Ley de Glaciares: avanza la reforma y crece la polémica ambiental
El oficialismo avanzó esta semana en el Senado con la reforma de la Ley de Glaciares, una iniciativa clave para el Gobierno de Javier Milei que ya obtuvo dictamen favorable en comisiones y quedó habilitada para su tratamiento en el recinto el próximo 10 de febrero, durante las sesiones extraordinarias convocadas por el Poder Ejecutivo.
El proyecto ingresó a la Cámara alta el 15 de diciembre y fue tratado en un trámite acelerado que se concretó en apenas dos días. Con el impulso de La Libertad Avanza (LLA), el oficialismo busca modificar la Ley 26.639, sancionada en 2010, que establece presupuestos mínimos para la protección de glaciares y del ambiente periglacial como reservas estratégicas de recursos hídricos.
Avance exprés y respaldo del sector minero
Durante el debate en comisiones, gobernadores de provincias con fuerte presencia minera, como San Juan y Catamarca, expusieron a favor de la iniciativa y pusieron el foco en la necesidad de compatibilizar la protección ambiental con el desarrollo productivo y la generación de empleo.

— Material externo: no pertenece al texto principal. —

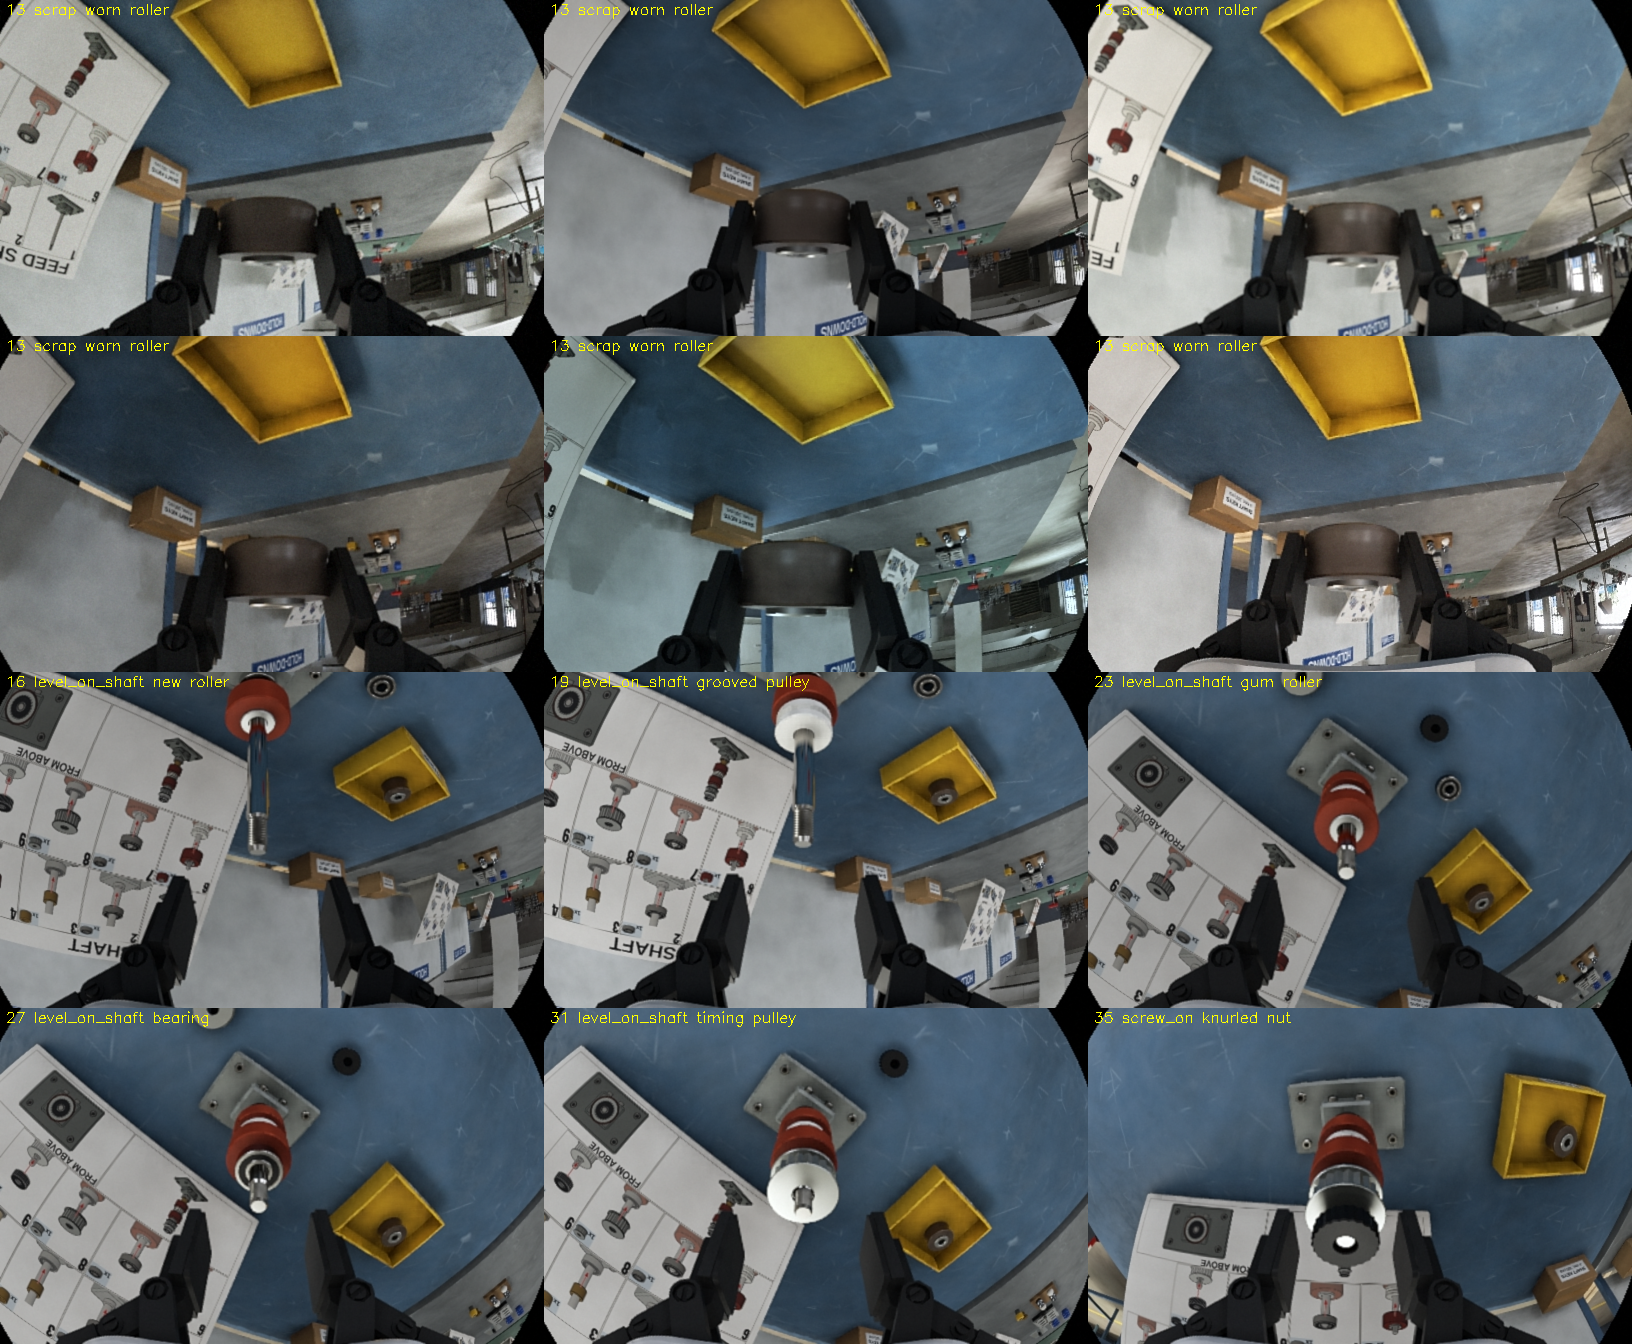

En la misma línea, representantes del sector empresario vinculado a la minería respaldaron la reforma y reclamaron reglas más claras para el desarrollo de inversiones.
Desde el Gobierno nacional, la Oficina del Presidente justificó el proyecto a través de un comunicado oficial, en el que sostuvo que la modificación apunta a ordenar el esquema de competencias provinciales sobre los recursos naturales y a despejar conflictos normativos vigentes.
El texto de la reforma habilita a cada jurisdicción a definir el alcance de las áreas protegidas y evaluar la posibilidad de permitir actividades económicas en determinadas zonas periglaciales. Además, introduce cambios en los criterios de protección establecidos por la normativa actual, que obliga al Estado nacional y a las provincias a resguardar los glaciares y el ambiente periglacial.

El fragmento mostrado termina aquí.